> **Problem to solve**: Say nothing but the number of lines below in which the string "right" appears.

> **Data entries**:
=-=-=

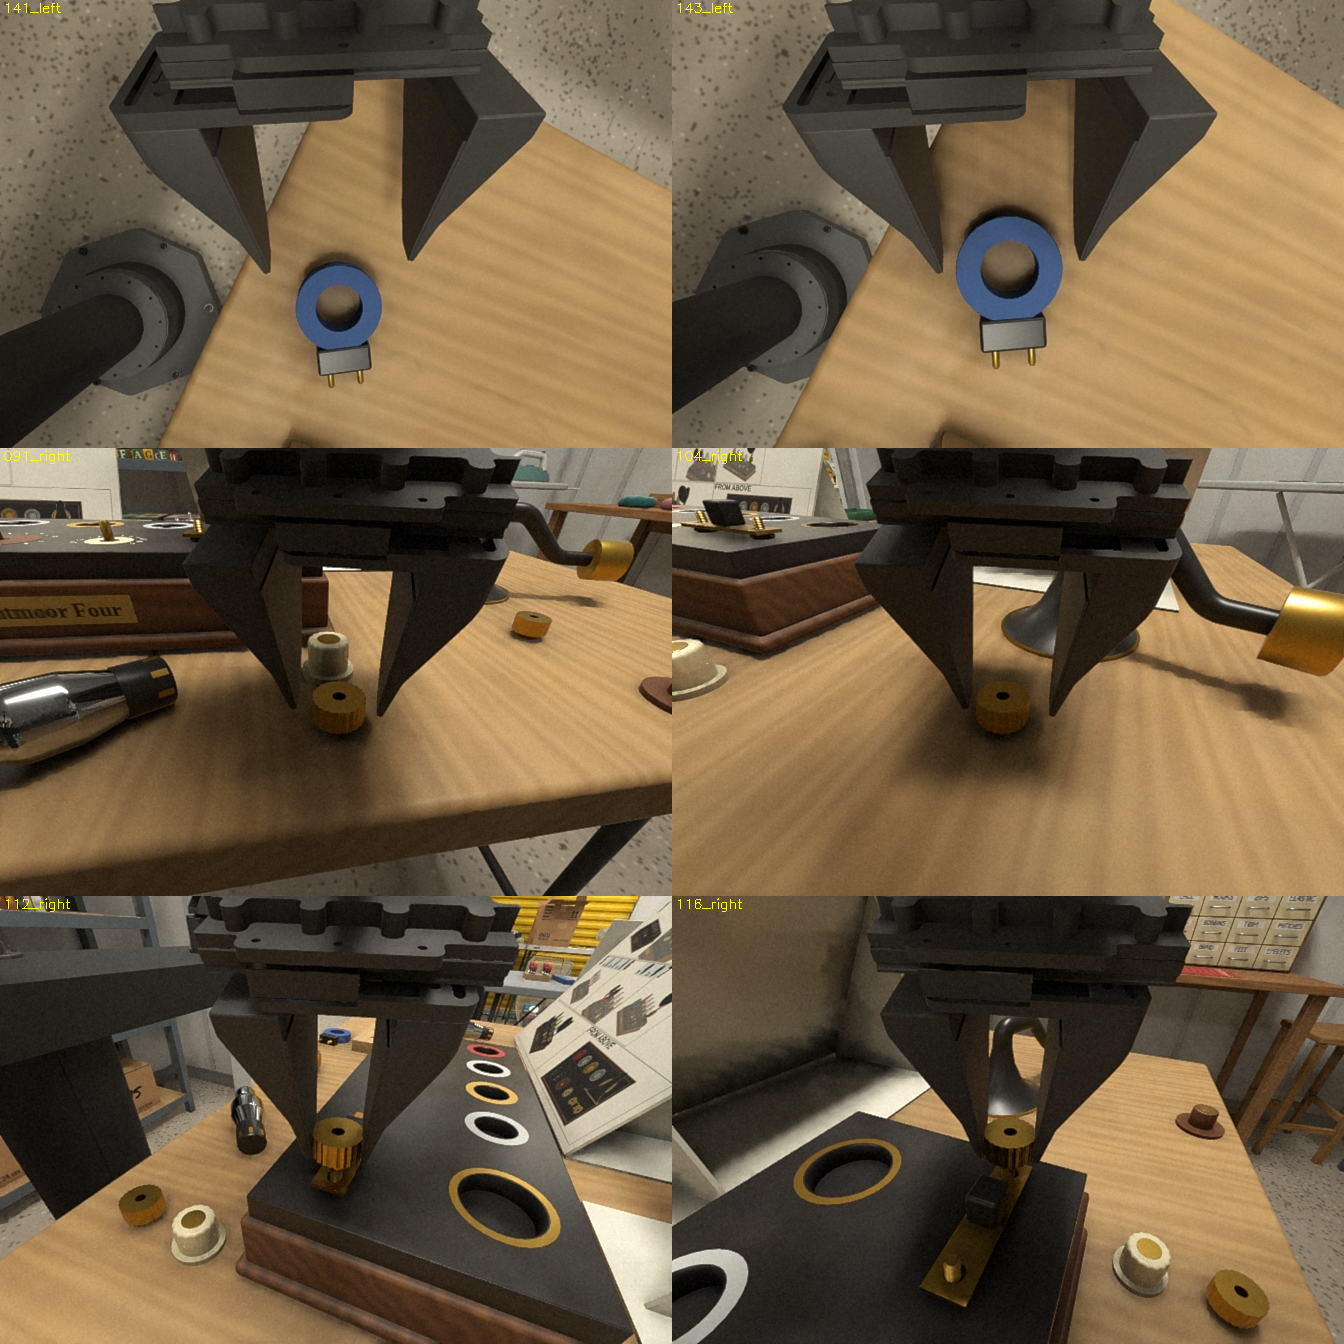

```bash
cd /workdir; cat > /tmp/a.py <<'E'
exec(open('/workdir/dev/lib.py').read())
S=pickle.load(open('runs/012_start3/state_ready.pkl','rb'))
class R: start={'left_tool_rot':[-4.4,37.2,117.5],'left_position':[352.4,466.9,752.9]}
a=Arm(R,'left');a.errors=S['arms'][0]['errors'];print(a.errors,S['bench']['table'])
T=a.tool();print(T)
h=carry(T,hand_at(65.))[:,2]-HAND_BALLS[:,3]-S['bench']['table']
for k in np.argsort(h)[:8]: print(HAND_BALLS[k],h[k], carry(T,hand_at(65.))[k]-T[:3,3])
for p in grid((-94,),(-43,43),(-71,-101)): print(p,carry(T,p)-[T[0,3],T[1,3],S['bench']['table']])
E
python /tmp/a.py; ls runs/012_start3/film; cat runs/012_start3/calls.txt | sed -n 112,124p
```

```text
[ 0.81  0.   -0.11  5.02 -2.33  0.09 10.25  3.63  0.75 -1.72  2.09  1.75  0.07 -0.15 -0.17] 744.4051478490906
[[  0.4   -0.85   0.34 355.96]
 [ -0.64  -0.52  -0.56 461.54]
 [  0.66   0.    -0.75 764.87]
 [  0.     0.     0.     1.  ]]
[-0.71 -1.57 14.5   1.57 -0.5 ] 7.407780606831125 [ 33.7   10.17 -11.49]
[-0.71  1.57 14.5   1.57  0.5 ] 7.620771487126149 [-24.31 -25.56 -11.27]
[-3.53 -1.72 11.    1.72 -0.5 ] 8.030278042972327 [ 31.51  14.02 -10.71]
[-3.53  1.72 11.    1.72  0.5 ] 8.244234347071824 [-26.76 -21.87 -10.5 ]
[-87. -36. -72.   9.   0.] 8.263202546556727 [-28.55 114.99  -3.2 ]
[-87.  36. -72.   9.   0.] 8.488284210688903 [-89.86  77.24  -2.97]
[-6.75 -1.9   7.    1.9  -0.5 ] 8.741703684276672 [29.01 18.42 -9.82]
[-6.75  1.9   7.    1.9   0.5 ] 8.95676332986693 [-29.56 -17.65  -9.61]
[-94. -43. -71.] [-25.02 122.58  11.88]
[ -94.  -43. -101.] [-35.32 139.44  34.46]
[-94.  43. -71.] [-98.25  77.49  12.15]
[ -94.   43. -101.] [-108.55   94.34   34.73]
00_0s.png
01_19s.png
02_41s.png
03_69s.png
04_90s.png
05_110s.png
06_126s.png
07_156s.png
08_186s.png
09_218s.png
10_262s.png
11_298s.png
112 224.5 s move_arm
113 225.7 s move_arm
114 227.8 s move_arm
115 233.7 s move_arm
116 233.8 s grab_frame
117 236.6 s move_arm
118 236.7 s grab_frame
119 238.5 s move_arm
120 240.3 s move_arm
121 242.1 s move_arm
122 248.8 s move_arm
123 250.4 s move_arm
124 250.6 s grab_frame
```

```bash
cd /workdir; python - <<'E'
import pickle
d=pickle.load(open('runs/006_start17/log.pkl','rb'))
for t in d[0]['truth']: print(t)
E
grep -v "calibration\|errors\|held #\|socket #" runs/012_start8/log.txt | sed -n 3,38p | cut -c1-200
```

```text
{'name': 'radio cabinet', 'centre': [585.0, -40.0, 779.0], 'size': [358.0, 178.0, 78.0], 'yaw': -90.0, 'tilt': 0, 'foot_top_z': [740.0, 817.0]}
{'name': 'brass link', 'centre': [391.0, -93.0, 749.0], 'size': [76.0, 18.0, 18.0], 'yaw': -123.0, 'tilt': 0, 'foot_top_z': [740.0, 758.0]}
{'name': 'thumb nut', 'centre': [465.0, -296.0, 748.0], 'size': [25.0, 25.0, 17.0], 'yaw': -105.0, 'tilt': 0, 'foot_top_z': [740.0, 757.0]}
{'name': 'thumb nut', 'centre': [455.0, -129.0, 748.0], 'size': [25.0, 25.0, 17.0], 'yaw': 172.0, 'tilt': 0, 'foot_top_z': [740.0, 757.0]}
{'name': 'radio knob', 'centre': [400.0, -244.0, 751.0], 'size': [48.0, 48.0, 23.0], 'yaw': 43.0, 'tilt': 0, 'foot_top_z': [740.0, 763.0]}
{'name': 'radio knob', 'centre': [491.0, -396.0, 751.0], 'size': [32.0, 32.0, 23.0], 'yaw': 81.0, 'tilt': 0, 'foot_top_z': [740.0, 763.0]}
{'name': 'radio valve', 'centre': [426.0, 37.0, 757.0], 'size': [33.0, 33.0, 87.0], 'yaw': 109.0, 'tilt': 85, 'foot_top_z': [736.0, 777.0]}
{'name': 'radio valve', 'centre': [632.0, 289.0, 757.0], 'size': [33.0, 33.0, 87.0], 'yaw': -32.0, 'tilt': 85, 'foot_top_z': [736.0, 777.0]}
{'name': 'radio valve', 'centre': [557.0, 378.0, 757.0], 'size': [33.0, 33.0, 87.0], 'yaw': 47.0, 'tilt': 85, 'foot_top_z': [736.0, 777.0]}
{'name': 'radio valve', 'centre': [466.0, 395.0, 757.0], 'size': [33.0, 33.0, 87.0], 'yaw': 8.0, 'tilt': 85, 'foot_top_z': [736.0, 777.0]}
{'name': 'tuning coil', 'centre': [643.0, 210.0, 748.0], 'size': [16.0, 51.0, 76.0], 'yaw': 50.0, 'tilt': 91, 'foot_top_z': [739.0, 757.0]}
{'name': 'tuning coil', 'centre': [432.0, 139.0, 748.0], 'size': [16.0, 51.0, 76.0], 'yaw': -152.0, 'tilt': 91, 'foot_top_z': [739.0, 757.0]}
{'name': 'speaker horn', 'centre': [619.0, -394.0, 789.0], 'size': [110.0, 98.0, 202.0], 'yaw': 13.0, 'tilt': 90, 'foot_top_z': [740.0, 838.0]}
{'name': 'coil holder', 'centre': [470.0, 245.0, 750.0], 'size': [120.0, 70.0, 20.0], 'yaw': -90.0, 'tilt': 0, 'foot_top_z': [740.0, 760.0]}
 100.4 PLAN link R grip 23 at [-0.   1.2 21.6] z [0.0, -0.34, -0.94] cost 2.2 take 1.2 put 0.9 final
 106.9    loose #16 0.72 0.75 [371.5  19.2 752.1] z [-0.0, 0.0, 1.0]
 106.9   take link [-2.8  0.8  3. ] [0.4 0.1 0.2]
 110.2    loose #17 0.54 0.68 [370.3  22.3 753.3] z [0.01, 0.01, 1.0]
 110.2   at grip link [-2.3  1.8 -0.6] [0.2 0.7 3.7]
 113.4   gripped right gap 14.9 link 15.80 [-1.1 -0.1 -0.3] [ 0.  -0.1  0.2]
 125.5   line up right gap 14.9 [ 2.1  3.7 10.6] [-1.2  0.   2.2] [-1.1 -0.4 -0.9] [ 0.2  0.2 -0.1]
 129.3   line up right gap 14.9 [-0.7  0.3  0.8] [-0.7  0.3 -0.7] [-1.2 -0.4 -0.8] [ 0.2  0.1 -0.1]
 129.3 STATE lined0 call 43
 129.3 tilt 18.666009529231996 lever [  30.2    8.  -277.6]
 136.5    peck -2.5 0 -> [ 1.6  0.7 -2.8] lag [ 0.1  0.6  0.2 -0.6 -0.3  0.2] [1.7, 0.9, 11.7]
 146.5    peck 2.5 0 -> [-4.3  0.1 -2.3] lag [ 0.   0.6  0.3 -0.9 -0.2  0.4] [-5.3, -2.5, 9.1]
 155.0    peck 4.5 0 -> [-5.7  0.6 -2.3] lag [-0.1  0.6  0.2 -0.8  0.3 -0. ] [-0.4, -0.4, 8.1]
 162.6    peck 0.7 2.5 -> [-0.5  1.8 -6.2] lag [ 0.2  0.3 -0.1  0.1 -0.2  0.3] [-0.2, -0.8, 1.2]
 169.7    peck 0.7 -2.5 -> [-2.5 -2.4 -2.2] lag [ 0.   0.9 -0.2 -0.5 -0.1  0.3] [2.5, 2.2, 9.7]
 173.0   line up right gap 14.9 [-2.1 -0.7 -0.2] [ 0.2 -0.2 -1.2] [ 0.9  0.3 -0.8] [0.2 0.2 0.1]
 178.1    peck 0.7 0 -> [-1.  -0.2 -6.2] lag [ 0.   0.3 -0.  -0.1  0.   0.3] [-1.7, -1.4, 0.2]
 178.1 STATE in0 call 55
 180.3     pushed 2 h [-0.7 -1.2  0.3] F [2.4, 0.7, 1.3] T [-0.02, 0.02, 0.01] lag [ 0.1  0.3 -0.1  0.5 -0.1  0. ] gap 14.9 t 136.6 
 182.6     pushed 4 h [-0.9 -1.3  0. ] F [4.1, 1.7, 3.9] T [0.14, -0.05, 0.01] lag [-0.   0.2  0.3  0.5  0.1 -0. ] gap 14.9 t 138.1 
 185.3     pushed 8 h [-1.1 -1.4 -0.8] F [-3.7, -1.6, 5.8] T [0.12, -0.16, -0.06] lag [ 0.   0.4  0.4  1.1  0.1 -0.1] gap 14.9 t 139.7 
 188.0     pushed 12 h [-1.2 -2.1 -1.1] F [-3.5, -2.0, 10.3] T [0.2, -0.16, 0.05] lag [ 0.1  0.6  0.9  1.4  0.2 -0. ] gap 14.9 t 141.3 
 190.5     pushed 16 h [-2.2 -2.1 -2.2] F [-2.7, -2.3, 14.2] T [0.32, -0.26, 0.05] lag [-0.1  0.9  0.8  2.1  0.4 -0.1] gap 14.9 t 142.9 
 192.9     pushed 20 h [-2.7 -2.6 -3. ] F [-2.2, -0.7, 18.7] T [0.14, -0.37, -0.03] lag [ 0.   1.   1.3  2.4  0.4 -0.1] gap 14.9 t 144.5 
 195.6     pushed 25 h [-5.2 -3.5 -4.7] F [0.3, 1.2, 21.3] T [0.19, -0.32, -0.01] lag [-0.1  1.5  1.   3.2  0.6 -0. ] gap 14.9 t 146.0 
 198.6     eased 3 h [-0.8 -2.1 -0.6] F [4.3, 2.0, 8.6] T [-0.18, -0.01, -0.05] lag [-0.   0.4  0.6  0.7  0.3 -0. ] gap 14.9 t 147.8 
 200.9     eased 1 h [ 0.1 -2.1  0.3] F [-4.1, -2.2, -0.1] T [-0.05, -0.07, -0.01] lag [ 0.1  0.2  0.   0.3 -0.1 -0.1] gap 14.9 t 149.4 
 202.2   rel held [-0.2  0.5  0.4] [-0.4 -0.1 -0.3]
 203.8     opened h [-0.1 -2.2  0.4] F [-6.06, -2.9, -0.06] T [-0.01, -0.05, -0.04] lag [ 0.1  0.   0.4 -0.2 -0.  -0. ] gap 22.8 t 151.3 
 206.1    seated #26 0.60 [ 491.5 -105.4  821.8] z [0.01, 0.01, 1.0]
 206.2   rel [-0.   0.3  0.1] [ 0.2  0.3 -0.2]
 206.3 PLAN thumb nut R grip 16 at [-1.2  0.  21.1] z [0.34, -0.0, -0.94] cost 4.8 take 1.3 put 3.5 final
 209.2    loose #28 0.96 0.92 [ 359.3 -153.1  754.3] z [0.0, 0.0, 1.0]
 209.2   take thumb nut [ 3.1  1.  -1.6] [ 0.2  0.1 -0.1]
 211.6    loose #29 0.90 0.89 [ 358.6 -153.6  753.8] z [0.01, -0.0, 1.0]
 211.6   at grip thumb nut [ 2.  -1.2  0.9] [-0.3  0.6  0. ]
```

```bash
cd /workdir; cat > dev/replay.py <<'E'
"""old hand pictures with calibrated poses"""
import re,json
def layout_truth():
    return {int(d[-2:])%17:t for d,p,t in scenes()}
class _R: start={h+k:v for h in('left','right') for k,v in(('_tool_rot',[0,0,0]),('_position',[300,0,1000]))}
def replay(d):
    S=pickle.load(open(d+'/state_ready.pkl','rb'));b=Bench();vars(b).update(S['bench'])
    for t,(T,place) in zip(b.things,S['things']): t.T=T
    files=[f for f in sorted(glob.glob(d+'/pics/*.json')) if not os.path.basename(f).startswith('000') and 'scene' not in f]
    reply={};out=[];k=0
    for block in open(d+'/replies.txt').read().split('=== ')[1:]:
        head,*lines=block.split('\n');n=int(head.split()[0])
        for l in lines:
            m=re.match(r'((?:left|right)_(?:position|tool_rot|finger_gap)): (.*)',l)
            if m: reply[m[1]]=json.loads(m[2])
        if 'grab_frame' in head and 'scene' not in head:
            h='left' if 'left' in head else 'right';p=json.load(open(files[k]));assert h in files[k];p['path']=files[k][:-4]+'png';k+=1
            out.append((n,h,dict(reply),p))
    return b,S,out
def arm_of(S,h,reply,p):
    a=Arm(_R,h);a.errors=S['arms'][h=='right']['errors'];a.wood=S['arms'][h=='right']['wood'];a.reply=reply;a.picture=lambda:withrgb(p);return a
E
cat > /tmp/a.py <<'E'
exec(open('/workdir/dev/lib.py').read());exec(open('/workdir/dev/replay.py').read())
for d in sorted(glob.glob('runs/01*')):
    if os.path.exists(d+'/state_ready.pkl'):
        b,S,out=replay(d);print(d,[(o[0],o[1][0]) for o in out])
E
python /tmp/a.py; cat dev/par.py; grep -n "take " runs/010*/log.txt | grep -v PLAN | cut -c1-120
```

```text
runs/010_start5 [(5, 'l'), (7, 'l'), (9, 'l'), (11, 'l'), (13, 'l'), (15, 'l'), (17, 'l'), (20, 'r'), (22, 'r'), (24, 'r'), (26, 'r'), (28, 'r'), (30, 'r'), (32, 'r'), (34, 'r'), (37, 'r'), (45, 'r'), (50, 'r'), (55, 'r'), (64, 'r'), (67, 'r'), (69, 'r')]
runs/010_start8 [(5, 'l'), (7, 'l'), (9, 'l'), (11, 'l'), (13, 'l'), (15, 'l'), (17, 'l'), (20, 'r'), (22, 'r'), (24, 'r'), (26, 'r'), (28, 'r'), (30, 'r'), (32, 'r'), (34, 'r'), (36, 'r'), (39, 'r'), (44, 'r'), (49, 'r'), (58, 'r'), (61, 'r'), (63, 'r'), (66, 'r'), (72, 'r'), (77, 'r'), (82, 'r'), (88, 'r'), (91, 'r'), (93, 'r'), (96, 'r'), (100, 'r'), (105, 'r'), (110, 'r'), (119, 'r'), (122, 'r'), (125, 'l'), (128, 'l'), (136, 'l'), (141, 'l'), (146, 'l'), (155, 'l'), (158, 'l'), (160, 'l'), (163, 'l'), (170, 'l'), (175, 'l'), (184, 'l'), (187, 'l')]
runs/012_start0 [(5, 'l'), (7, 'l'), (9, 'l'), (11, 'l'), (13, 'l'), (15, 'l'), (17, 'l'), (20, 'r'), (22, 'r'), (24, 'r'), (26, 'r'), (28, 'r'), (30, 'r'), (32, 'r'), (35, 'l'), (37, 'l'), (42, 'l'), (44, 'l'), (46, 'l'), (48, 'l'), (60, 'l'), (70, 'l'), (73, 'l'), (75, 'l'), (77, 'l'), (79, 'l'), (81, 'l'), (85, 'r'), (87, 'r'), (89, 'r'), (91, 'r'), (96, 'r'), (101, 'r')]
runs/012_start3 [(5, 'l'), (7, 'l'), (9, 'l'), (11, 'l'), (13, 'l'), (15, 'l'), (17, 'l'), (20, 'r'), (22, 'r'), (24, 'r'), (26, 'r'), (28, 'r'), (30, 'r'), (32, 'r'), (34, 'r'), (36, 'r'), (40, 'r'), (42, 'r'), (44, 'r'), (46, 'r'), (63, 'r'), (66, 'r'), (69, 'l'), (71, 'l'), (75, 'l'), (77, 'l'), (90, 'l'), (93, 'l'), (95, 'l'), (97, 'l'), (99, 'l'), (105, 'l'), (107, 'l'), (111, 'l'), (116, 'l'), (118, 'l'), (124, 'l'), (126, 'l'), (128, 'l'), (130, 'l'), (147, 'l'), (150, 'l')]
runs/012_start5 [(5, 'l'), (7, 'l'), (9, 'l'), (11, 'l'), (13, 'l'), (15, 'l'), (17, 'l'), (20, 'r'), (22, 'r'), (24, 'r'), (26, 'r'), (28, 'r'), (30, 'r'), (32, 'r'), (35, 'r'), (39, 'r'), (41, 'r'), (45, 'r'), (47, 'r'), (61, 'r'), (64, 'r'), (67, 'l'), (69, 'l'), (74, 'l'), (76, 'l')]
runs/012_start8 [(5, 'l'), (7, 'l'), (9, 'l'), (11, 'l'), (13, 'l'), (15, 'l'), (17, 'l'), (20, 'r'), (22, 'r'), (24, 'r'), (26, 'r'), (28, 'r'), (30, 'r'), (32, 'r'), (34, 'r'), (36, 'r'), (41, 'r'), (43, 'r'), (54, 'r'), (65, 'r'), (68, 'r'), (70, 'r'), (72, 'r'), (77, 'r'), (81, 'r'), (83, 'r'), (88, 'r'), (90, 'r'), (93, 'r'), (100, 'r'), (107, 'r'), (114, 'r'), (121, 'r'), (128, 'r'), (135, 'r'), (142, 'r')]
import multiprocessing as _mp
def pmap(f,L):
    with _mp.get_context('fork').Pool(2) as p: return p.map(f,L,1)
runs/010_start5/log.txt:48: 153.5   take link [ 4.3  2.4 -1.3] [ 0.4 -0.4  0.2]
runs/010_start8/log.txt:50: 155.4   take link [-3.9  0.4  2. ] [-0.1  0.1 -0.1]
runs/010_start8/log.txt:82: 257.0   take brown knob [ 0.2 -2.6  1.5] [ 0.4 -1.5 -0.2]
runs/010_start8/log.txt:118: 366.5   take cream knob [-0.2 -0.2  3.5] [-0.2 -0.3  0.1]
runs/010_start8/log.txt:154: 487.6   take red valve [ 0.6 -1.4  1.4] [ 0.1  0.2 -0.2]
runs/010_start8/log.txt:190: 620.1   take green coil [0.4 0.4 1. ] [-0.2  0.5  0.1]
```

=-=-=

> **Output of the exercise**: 8